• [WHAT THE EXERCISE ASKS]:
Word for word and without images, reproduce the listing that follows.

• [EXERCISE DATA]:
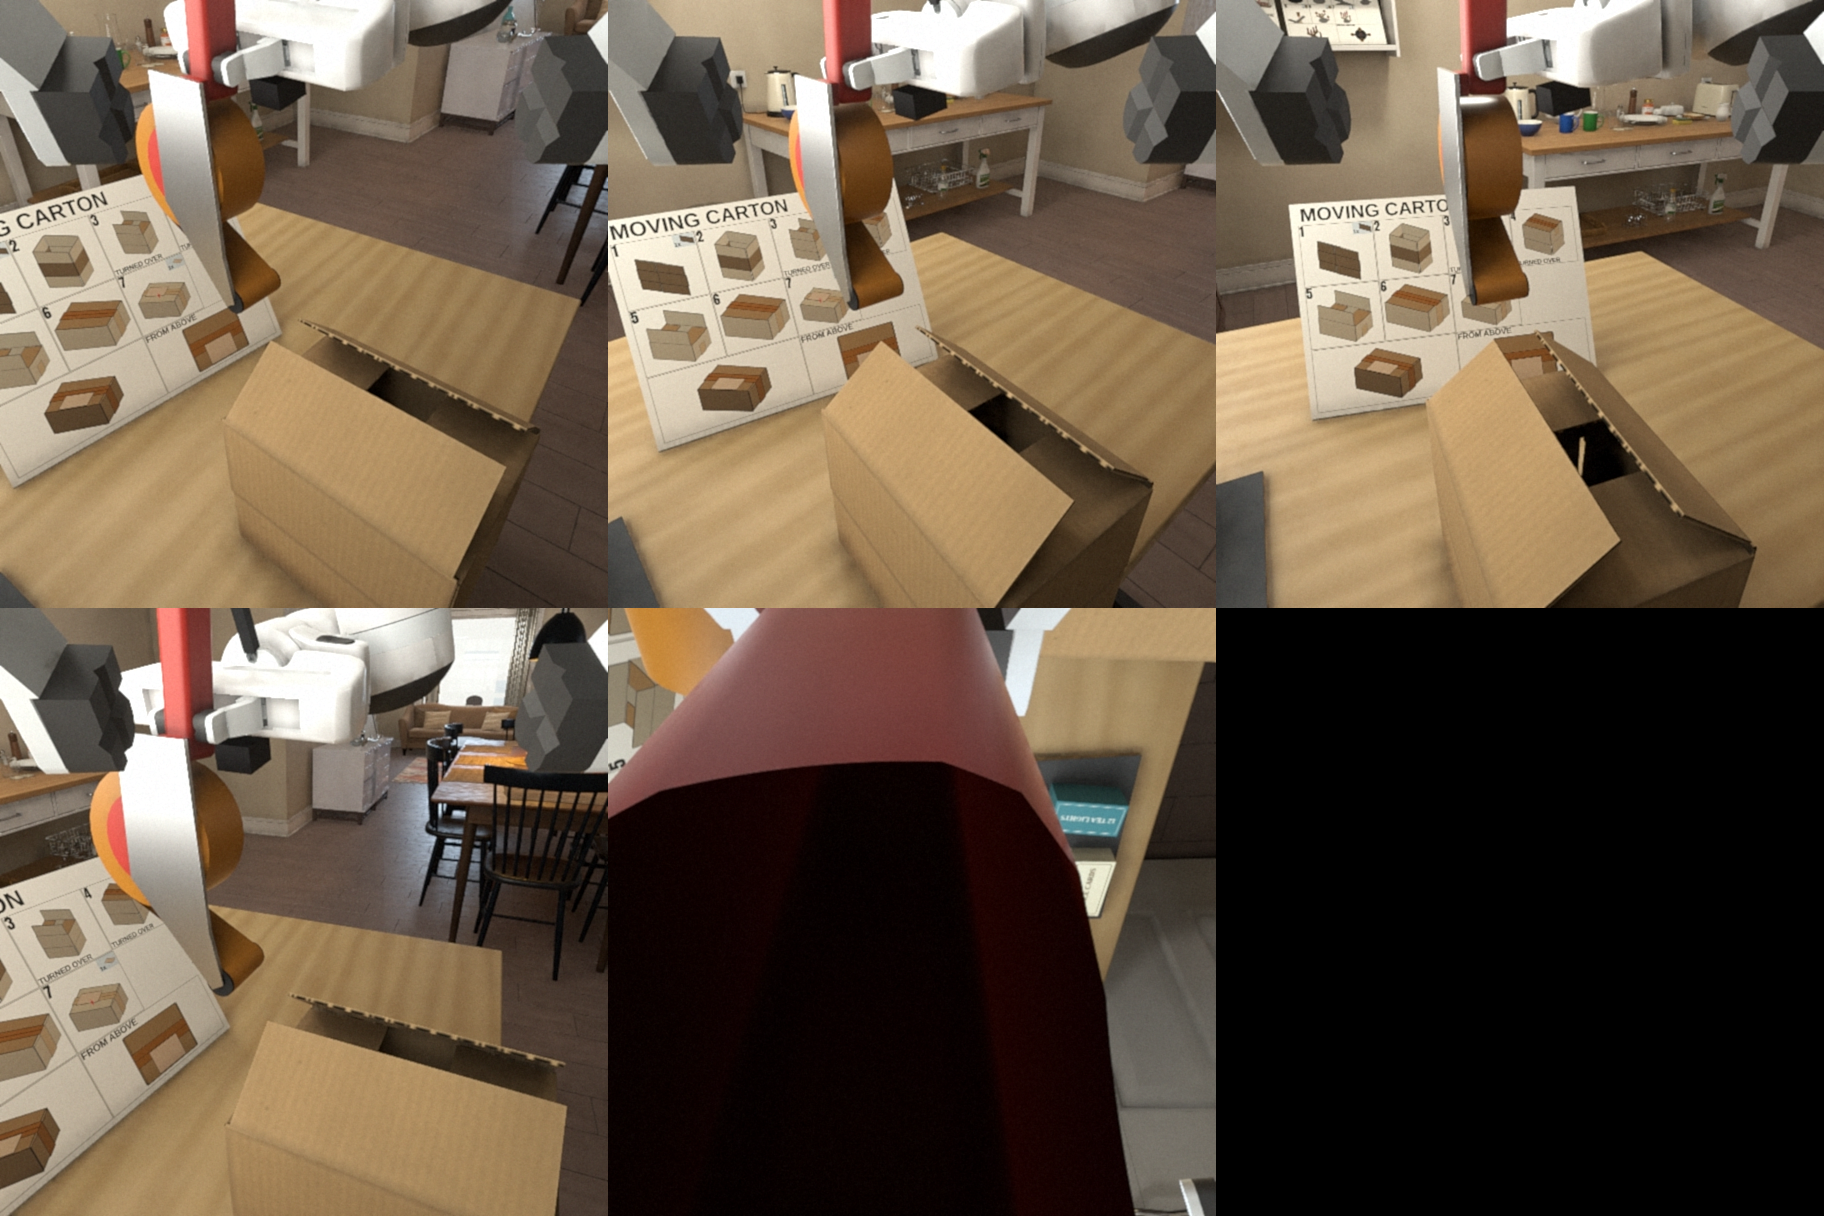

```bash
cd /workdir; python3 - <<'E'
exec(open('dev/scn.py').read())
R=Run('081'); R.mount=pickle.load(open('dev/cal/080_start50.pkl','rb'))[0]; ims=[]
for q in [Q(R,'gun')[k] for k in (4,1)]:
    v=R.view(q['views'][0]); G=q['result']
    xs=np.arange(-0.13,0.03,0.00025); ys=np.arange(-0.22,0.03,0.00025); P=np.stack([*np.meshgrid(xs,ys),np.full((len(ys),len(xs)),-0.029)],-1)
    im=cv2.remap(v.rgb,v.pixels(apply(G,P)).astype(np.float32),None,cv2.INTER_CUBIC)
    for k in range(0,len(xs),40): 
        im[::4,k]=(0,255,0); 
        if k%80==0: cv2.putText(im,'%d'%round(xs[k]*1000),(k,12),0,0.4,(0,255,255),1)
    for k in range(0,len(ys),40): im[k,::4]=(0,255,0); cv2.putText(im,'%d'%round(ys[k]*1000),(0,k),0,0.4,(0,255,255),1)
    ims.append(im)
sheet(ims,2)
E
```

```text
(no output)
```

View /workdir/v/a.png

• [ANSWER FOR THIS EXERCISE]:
```bash
cd /workdir; python3 - <<'E'
exec(open('dev/scn.py').read())
R=Run('081'); R.mount=pickle.load(open('dev/cal/080_start50.pkl','rb'))[0]; ims=[]
for q in [Q(R,'gun')[k] for k in (4,1)]:
    v=R.view(q['views'][0]); G=q['result']
    xs=np.arange(-0.13,0.03,0.00025); ys=np.arange(-0.22,0.03,0.00025); P=np.stack([*np.meshgrid(xs,ys),np.full((len(ys),len(xs)),-0.029)],-1)
    im=cv2.remap(v.rgb,v.pixels(apply(G,P)).astype(np.float32),None,cv2.INTER_CUBIC)
    for k in range(0,len(xs),40): 
        im[::4,k]=(0,255,0); 
        if k%80==0: cv2.putText(im,'%d'%round(xs[k]*1000),(k,12),0,0.4,(0,255,255),1)
    for k in range(0,len(ys),40): im[k,::4]=(0,255,0); cv2.putText(im,'%d'%round(ys[k]*1000),(0,k),0,0.4,(0,255,255),1)
    ims.append(im)
sheet(ims,2)
E
```

```text
(no output)
```

View /workdir/v/a.png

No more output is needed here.